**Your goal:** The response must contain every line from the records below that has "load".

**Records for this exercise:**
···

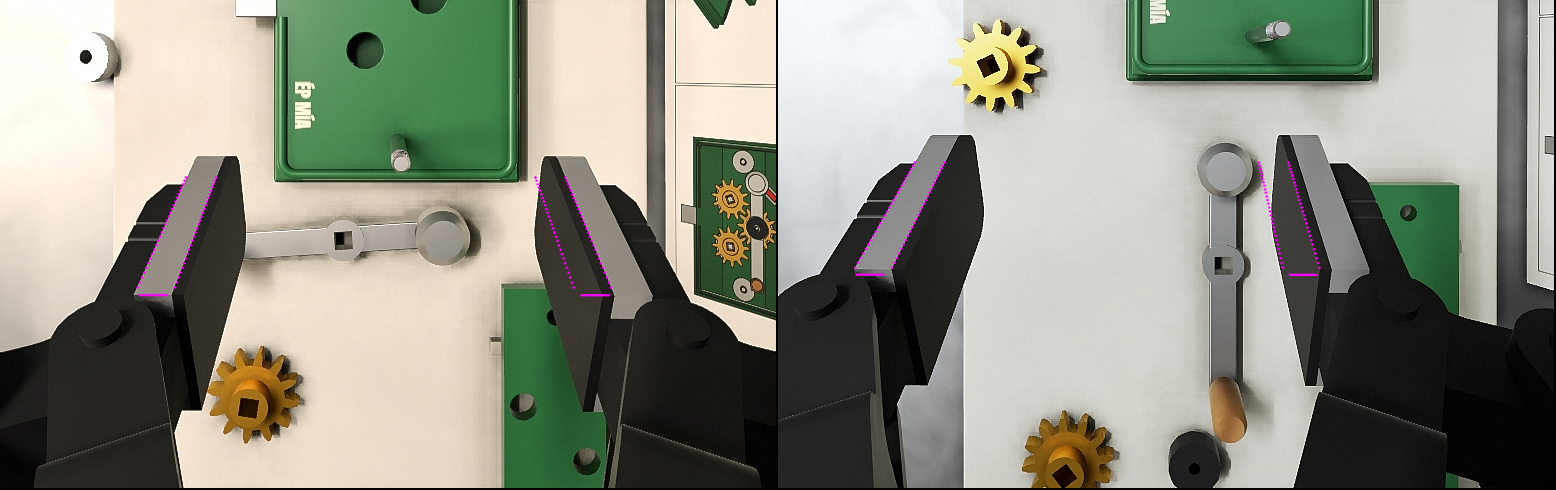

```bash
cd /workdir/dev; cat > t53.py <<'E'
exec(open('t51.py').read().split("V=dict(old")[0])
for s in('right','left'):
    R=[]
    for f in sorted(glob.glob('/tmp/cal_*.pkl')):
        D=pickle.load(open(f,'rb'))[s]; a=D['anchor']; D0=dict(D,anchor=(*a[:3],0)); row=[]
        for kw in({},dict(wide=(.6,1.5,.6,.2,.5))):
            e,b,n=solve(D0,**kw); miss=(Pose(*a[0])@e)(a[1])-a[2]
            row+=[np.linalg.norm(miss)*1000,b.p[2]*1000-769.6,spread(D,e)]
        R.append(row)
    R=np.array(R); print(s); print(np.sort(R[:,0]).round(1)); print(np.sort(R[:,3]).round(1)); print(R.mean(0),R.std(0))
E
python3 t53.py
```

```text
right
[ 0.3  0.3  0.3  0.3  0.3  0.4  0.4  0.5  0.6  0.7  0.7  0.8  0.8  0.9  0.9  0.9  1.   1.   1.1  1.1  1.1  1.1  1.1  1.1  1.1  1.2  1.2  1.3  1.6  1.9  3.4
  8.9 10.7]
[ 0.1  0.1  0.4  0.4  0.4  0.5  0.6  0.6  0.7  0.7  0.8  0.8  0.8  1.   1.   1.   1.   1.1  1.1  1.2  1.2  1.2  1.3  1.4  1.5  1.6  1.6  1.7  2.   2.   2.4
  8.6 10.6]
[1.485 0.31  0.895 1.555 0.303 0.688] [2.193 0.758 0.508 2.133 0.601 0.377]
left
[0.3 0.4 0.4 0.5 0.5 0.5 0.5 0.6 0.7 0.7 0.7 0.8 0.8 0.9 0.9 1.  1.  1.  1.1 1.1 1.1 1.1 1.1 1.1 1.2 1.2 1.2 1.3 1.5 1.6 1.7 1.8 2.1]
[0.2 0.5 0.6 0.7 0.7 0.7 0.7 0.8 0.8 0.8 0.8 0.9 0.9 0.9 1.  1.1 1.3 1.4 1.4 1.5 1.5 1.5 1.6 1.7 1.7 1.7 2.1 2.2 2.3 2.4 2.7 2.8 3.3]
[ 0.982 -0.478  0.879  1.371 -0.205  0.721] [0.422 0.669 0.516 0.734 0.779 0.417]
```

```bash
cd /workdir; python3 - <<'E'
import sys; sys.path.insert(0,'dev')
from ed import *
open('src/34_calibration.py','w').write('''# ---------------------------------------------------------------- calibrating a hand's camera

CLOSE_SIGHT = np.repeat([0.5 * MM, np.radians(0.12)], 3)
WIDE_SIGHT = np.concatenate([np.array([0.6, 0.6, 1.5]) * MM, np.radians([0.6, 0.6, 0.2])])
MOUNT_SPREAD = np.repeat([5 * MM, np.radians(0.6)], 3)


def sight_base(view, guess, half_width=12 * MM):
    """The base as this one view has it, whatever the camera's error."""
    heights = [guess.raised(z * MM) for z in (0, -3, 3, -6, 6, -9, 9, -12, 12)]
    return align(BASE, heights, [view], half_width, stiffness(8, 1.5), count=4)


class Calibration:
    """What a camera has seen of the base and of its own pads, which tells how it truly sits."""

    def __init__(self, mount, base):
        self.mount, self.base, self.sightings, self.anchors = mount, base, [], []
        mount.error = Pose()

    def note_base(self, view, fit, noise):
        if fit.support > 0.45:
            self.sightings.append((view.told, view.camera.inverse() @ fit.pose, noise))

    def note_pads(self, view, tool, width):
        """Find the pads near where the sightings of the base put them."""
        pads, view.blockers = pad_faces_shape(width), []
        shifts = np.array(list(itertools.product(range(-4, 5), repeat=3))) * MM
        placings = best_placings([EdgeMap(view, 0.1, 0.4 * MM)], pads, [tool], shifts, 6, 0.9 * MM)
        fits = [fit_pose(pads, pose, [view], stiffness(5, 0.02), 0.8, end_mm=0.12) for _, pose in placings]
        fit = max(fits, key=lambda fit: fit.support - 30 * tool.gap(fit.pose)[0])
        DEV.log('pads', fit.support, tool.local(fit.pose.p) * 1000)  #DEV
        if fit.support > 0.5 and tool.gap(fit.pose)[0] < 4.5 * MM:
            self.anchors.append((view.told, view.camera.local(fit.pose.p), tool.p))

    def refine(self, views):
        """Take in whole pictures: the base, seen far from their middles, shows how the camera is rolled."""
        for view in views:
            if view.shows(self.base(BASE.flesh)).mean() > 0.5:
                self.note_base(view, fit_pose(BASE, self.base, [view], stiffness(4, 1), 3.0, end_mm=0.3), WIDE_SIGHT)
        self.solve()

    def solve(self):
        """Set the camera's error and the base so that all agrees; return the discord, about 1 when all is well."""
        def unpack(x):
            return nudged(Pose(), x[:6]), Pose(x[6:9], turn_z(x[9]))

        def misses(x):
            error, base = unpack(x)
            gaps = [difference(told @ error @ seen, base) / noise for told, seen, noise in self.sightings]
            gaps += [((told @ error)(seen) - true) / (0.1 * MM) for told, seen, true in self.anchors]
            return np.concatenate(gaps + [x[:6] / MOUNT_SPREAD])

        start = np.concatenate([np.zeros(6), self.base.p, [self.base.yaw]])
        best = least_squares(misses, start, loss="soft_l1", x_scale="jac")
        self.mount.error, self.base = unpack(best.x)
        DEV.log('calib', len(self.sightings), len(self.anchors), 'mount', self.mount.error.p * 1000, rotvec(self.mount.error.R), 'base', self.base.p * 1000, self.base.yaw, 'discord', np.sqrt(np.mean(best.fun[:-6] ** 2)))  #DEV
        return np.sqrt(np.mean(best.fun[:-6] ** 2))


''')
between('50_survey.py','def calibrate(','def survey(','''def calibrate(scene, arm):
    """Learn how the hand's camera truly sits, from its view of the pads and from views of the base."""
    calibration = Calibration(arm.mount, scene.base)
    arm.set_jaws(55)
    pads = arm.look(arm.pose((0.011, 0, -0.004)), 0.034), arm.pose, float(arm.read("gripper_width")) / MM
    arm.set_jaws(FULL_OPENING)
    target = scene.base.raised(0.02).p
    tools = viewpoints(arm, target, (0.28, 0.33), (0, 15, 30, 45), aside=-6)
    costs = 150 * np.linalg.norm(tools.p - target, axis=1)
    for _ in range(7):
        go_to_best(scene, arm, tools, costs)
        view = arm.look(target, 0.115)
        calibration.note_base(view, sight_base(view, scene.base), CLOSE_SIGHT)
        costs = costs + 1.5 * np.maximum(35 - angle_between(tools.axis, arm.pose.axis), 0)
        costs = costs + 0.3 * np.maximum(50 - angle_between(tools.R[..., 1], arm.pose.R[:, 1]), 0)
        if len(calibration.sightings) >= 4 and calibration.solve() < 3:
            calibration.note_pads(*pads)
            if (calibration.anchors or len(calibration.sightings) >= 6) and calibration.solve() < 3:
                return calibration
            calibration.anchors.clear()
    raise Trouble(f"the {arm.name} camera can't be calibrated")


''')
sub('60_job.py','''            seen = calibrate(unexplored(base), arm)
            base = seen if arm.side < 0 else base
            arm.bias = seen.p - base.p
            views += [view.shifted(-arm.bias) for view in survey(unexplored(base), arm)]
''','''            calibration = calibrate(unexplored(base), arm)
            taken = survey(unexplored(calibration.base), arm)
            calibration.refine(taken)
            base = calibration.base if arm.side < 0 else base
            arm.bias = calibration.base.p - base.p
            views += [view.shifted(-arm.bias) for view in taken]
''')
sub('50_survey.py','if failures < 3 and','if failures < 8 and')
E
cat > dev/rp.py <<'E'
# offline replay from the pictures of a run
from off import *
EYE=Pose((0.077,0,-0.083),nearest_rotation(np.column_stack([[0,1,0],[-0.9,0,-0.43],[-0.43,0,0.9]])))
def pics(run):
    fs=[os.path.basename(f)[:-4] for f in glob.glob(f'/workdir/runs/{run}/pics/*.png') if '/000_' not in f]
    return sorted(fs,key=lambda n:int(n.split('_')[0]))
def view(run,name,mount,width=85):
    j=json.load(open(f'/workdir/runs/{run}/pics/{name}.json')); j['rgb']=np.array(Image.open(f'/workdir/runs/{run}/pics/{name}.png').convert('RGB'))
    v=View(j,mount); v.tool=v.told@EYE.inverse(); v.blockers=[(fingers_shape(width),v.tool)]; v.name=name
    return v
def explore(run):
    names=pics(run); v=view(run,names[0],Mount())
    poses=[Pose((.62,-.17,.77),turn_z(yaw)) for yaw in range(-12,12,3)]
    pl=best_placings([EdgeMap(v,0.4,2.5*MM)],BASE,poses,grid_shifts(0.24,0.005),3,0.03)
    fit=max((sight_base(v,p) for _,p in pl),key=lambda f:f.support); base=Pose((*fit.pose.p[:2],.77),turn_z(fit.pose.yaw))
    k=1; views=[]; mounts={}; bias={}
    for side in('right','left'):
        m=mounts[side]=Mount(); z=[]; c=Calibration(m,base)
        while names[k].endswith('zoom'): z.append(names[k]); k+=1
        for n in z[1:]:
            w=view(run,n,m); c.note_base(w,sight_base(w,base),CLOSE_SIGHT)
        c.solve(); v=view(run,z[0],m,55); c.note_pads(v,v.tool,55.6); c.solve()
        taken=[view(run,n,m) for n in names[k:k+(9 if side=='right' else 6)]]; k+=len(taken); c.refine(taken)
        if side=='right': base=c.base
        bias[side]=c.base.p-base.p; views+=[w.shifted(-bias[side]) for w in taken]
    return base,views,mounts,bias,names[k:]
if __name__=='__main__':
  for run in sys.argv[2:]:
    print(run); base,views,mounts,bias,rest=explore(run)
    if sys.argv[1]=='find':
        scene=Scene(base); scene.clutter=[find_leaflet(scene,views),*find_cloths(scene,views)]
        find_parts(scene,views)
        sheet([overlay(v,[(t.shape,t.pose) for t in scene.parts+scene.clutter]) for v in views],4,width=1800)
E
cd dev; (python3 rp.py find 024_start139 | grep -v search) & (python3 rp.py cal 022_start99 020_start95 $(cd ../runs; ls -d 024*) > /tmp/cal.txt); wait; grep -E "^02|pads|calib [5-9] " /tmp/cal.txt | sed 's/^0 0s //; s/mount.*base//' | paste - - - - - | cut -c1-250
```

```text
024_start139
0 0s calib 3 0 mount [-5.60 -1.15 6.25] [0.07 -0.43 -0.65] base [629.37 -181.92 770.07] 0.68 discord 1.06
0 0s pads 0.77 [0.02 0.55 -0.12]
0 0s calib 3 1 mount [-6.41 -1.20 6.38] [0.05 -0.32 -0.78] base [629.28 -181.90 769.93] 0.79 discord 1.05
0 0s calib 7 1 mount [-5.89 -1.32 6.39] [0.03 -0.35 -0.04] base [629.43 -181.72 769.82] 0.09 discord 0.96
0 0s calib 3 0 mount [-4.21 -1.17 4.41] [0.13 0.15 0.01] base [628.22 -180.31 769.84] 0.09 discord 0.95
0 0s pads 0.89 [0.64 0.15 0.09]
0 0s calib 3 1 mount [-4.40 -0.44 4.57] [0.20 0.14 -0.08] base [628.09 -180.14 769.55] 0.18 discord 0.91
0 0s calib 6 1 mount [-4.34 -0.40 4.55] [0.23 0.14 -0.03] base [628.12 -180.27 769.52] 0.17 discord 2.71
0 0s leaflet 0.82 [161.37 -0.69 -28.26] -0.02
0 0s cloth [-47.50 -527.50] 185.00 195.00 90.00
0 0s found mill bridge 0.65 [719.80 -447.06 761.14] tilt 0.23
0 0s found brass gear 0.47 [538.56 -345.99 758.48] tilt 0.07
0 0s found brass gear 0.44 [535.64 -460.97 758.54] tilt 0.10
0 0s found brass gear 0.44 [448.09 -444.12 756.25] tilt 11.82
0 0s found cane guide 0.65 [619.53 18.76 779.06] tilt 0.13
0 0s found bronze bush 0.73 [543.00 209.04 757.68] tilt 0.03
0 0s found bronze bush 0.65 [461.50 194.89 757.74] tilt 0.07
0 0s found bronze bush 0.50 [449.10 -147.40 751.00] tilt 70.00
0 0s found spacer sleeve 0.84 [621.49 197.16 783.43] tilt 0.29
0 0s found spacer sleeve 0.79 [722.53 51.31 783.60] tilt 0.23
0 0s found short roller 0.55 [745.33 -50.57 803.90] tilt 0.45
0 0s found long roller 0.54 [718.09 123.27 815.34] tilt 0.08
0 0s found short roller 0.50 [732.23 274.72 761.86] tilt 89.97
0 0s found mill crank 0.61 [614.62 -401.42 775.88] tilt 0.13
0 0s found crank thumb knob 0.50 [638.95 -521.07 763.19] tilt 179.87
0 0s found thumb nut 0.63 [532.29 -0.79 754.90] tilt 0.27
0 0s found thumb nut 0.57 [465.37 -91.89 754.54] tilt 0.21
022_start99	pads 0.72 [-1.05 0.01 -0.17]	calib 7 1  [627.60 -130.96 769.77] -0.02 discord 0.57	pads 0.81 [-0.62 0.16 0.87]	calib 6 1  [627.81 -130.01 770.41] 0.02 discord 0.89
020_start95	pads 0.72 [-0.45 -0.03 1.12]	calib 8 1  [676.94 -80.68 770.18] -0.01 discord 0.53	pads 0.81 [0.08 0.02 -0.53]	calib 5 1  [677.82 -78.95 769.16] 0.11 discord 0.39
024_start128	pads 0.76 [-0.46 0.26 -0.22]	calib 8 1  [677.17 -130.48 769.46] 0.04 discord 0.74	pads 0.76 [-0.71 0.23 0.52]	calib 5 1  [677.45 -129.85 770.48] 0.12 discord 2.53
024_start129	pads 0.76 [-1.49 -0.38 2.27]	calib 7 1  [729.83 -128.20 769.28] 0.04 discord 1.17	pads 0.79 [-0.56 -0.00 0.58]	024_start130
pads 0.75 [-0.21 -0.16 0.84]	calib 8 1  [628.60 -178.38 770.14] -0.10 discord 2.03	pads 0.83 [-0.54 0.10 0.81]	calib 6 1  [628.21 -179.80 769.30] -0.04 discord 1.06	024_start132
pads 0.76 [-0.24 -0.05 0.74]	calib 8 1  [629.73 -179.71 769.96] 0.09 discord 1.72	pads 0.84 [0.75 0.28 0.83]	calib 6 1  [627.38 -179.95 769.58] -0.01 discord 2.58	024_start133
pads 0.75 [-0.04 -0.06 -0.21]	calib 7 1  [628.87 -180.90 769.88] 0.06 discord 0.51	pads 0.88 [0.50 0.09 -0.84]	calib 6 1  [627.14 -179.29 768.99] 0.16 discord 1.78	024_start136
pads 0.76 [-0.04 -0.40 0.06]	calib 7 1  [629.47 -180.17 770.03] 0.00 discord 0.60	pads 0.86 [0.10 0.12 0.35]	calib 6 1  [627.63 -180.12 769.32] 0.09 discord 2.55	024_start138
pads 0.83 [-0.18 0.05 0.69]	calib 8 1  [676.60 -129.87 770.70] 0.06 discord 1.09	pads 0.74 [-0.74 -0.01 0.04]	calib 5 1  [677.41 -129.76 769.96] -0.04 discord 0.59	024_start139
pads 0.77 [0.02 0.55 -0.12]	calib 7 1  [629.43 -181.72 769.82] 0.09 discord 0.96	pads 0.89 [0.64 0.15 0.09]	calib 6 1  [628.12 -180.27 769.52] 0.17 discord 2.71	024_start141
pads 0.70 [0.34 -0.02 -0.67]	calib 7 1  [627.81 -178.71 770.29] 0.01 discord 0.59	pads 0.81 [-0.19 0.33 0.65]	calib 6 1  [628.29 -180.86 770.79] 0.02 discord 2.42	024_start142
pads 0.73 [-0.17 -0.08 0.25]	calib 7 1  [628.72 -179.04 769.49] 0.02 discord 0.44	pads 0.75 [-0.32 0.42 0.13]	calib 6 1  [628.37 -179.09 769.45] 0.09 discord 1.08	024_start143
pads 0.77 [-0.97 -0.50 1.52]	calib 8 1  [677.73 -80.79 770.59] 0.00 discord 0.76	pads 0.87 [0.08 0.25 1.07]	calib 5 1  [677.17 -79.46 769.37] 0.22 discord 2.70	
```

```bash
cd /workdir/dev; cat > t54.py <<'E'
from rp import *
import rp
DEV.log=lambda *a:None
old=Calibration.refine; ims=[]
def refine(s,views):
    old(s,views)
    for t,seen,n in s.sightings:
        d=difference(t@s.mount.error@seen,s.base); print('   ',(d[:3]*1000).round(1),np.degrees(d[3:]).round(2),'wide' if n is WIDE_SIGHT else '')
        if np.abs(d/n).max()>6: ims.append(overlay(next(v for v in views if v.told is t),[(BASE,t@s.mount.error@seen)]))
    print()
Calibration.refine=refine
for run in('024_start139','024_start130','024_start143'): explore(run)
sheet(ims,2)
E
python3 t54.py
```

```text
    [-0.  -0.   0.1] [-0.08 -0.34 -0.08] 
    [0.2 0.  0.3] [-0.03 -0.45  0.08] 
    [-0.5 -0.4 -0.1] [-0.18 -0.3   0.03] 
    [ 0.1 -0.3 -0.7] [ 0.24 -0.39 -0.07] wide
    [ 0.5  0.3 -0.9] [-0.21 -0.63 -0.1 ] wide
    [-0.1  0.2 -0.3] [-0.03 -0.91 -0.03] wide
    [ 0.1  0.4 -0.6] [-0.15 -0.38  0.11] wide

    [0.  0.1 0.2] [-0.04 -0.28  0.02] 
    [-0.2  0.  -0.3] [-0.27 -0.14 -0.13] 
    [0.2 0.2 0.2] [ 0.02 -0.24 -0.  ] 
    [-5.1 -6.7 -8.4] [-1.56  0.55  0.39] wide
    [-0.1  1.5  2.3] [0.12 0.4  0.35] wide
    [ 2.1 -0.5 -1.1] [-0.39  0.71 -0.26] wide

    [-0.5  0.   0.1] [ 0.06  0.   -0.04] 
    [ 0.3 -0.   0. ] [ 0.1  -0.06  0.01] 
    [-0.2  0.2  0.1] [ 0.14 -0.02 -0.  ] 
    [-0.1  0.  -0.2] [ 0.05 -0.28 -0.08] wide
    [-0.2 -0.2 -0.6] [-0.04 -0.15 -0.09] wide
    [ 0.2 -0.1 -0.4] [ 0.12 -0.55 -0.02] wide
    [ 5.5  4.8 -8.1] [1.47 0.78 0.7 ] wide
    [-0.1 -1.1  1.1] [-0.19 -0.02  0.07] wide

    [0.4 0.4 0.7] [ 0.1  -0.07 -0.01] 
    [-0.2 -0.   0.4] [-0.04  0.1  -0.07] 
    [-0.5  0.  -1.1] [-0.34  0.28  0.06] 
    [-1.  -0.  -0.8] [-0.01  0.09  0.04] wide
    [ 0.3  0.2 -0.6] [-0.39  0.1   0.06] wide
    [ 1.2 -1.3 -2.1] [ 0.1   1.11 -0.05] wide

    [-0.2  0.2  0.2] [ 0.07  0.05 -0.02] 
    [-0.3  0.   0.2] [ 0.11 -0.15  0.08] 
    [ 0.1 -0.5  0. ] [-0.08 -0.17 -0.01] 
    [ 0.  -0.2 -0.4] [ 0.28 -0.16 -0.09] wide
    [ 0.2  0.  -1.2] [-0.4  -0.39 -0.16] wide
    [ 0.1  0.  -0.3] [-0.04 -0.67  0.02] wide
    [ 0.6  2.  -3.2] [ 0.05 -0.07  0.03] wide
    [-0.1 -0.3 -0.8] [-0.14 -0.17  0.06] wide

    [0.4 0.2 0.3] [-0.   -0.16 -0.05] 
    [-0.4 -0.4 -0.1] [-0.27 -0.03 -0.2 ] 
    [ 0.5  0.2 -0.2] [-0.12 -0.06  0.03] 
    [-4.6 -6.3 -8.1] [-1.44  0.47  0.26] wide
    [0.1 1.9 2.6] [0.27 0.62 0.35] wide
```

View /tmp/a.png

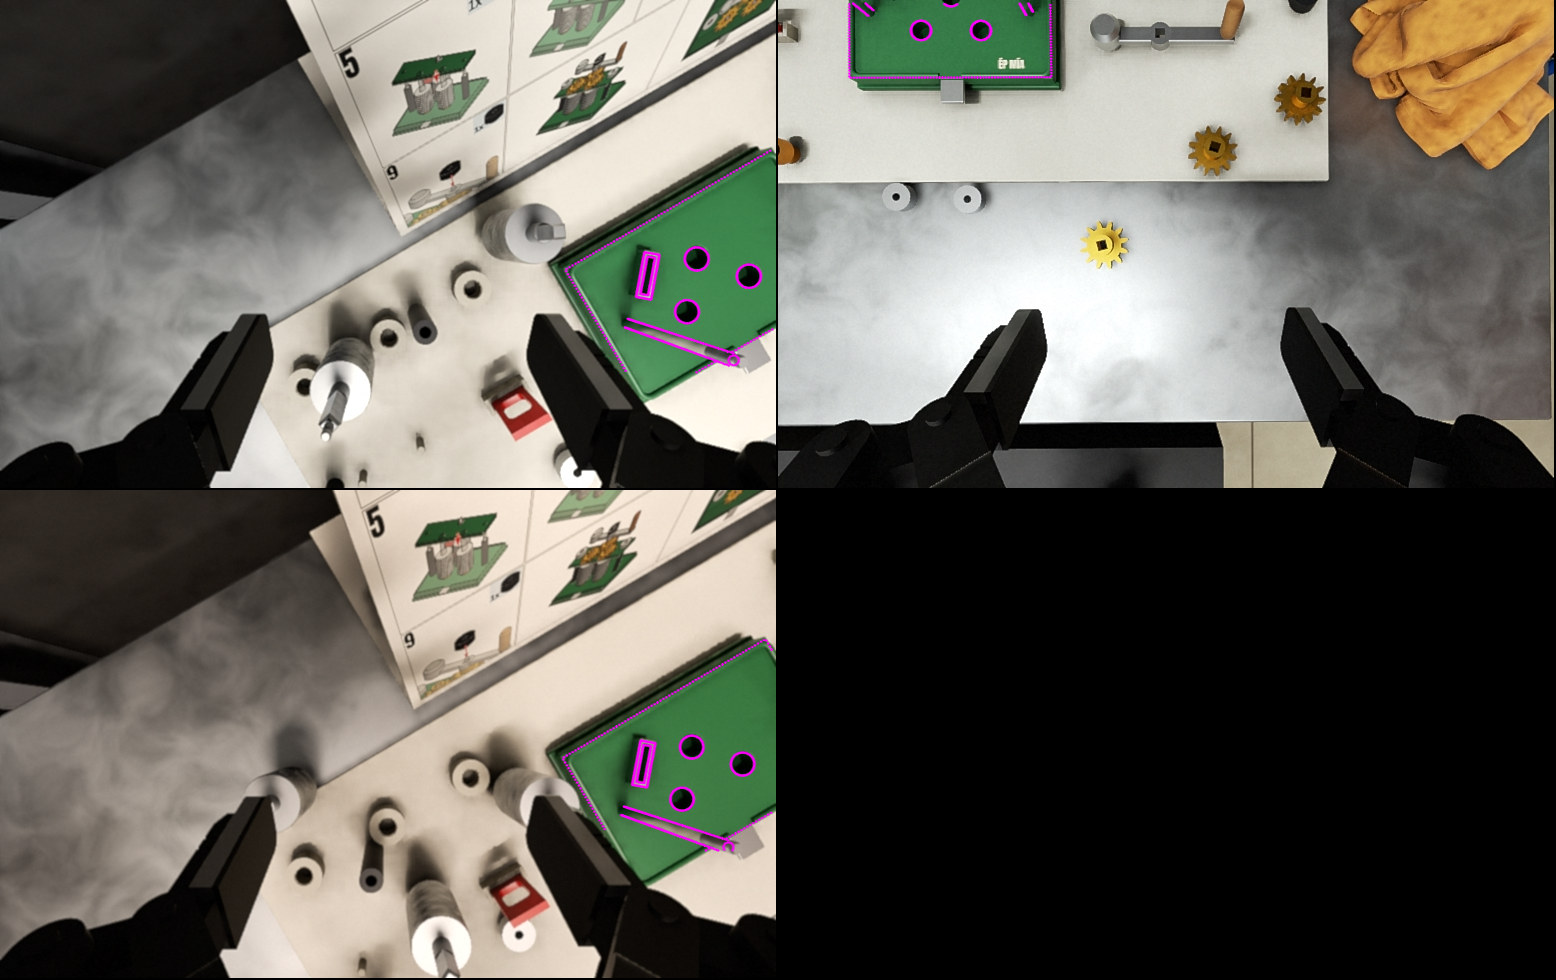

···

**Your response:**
        D=pickle.load(open(f,'rb'))[s]; a=D['anchor']; D0=dict(D,anchor=(*a[:3],0)); row=[]
    j=json.load(open(f'/workdir/runs/{run}/pics/{name}.json')); j['rgb']=np.array(Image.open(f'/workdir/runs/{run}/pics/{name}.png').convert('RGB'))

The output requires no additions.